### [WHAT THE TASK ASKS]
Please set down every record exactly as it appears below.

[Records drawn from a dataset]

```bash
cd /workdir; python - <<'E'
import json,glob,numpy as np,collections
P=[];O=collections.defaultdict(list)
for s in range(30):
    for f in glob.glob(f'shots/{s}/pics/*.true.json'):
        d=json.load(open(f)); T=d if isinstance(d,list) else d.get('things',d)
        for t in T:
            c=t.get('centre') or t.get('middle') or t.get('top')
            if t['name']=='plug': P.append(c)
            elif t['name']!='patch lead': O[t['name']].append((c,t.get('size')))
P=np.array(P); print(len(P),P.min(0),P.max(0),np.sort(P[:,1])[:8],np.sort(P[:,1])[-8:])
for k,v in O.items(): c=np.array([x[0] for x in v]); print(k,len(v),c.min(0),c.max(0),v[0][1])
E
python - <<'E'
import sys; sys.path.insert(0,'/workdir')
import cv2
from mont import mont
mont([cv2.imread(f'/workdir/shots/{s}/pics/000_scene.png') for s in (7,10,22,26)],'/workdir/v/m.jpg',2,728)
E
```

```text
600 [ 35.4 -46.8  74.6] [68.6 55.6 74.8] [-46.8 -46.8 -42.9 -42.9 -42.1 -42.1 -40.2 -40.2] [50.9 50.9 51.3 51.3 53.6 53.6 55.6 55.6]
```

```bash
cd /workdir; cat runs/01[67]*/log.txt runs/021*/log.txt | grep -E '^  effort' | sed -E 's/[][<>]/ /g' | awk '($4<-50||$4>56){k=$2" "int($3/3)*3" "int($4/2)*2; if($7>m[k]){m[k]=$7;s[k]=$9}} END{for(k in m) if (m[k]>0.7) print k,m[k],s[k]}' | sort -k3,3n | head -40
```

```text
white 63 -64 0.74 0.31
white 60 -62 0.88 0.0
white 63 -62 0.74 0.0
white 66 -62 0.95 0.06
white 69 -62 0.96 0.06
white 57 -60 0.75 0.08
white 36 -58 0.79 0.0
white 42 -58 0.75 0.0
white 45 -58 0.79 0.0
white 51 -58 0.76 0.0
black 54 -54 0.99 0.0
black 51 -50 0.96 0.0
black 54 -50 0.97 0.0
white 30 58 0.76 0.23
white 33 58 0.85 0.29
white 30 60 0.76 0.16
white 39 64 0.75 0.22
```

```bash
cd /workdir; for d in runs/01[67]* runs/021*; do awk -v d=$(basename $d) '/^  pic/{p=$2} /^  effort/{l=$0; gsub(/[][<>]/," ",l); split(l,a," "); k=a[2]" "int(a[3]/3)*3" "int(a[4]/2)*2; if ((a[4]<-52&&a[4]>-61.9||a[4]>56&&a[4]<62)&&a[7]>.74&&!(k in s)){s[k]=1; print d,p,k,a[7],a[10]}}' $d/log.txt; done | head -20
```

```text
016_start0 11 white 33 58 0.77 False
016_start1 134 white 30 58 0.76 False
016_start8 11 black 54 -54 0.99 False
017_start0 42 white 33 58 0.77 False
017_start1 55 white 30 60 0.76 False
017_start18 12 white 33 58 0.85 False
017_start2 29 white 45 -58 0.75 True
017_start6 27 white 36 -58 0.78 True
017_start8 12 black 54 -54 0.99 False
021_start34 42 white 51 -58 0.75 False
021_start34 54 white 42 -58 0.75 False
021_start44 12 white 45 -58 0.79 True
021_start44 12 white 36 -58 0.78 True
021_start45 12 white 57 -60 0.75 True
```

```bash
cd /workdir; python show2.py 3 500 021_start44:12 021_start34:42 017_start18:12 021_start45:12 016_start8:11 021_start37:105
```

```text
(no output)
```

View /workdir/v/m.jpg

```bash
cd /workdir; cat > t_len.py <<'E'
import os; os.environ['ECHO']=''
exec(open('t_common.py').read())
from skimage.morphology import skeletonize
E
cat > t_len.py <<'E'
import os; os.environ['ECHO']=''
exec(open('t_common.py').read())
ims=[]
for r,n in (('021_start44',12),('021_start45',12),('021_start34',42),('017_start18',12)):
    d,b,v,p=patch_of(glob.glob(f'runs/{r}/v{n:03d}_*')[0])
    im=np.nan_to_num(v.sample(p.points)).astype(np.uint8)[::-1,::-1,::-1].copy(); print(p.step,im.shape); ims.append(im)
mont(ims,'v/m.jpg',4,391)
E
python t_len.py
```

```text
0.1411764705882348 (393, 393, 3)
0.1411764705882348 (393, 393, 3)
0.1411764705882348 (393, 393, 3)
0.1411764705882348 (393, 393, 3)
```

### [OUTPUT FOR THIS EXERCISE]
```bash
cd /workdir; python - <<'E'
import json,glob,numpy as np,collections
P=[];O=collections.defaultdict(list)
for s in range(30):
    for f in glob.glob(f'shots/{s}/pics/*.true.json'):
        d=json.load(open(f)); T=d if isinstance(d,list) else d.get('things',d)
        for t in T:
            c=t.get('centre') or t.get('middle') or t.get('top')
            if t['name']=='plug': P.append(c)
            elif t['name']!='patch lead': O[t['name']].append((c,t.get('size')))
P=np.array(P); print(len(P),P.min(0),P.max(0),np.sort(P[:,1])[:8],np.sort(P[:,1])[-8:])
for k,v in O.items(): c=np.array([x[0] for x in v]); print(k,len(v),c.min(0),c.max(0),v[0][1])
E
python - <<'E'
import sys; sys.path.insert(0,'/workdir')
import cv2
from mont import mont
mont([cv2.imread(f'/workdir/shots/{s}/pics/000_scene.png') for s in (7,10,22,26)],'/workdir/v/m.jpg',2,728)
E
```

```text
600 [ 35.4 -46.8  74.6] [68.6 55.6 74.8] [-46.8 -46.8 -42.9 -42.9 -42.1 -42.1 -40.2 -40.2] [50.9 50.9 51.3 51.3 53.6 53.6 55.6 55.6]
```

```bash
cd /workdir; cat runs/01[67]*/log.txt runs/021*/log.txt | grep -E '^  effort' | sed -E 's/[][<>]/ /g' | awk '($4<-50||$4>56){k=$2" "int($3/3)*3" "int($4/2)*2; if($7>m[k]){m[k]=$7;s[k]=$9}} END{for(k in m) if (m[k]>0.7) print k,m[k],s[k]}' | sort -k3,3n | head -40
```

```text
white 63 -64 0.74 0.31
white 60 -62 0.88 0.0
white 63 -62 0.74 0.0
white 66 -62 0.95 0.06
white 69 -62 0.96 0.06
white 57 -60 0.75 0.08
white 36 -58 0.79 0.0
white 42 -58 0.75 0.0
white 45 -58 0.79 0.0
white 51 -58 0.76 0.0
black 54 -54 0.99 0.0
black 51 -50 0.96 0.0
black 54 -50 0.97 0.0
white 30 58 0.76 0.23
white 33 58 0.85 0.29
white 30 60 0.76 0.16
white 39 64 0.75 0.22
```

```bash
cd /workdir; for d in runs/01[67]* runs/021*; do awk -v d=$(basename $d) '/^  pic/{p=$2} /^  effort/{l=$0; gsub(/[][<>]/," ",l); split(l,a," "); k=a[2]" "int(a[3]/3)*3" "int(a[4]/2)*2; if ((a[4]<-52&&a[4]>-61.9||a[4]>56&&a[4]<62)&&a[7]>.74&&!(k in s)){s[k]=1; print d,p,k,a[7],a[10]}}' $d/log.txt; done | head -20
```

```text
016_start0 11 white 33 58 0.77 False
016_start1 134 white 30 58 0.76 False
016_start8 11 black 54 -54 0.99 False
017_start0 42 white 33 58 0.77 False
017_start1 55 white 30 60 0.76 False
017_start18 12 white 33 58 0.85 False
017_start2 29 white 45 -58 0.75 True
017_start6 27 white 36 -58 0.78 True
017_start8 12 black 54 -54 0.99 False
021_start34 42 white 51 -58 0.75 False
021_start34 54 white 42 -58 0.75 False
021_start44 12 white 45 -58 0.79 True
021_start44 12 white 36 -58 0.78 True
021_start45 12 white 57 -60 0.75 True
```

```bash
cd /workdir; python show2.py 3 500 021_start44:12 021_start34:42 017_start18:12 021_start45:12 016_start8:11 021_start37:105
```

```text
(no output)
```

View /workdir/v/m.jpg

```bash
cd /workdir; cat > t_len.py <<'E'
import os; os.environ['ECHO']=''
exec(open('t_common.py').read())
from skimage.morphology import skeletonize
E
cat > t_len.py <<'E'
import os; os.environ['ECHO']=''
exec(open('t_common.py').read())
ims=[]
for r,n in (('021_start44',12),('021_start45',12),('021_start34',42),('017_start18',12)):
    d,b,v,p=patch_of(glob.glob(f'runs/{r}/v{n:03d}_*')[0])
    im=np.nan_to_num(v.sample(p.points)).astype(np.uint8)[::-1,::-1,::-1].copy(); print(p.step,im.shape); ims.append(im)
mont(ims,'v/m.jpg',4,391)
E
python t_len.py
```

```text
0.1411764705882348 (393, 393, 3)
0.1411764705882348 (393, 393, 3)
0.1411764705882348 (393, 393, 3)
0.1411764705882348 (393, 393, 3)
```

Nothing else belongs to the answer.